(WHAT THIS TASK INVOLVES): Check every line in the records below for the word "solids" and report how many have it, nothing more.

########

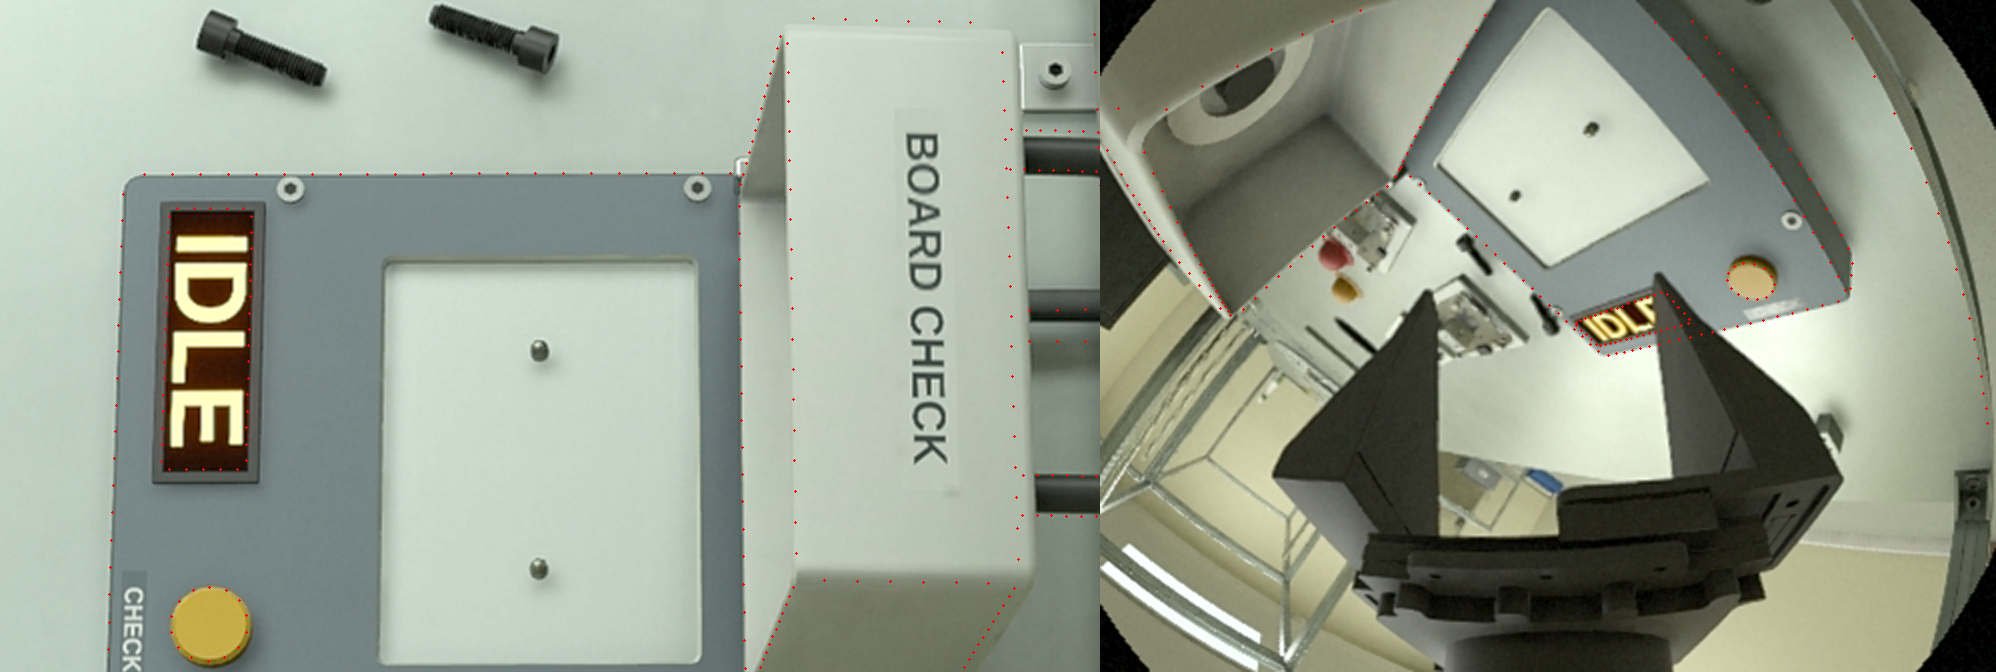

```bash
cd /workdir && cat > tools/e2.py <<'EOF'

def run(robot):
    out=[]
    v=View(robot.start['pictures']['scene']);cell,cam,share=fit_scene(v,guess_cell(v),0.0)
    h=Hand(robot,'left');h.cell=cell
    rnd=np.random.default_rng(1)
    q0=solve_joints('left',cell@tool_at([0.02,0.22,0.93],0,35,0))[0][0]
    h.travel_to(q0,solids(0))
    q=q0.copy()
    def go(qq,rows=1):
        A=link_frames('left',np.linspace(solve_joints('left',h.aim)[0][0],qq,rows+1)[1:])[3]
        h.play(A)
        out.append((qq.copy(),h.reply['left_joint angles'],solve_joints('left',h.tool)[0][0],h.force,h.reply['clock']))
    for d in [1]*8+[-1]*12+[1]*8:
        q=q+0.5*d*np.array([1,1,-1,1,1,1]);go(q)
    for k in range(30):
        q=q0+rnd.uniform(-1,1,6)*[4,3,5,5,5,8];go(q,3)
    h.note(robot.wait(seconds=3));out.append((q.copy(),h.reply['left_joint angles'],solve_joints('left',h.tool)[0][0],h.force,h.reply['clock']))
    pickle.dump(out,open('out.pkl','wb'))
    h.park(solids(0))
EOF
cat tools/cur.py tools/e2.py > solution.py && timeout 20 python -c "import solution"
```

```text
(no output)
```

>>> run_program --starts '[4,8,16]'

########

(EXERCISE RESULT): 2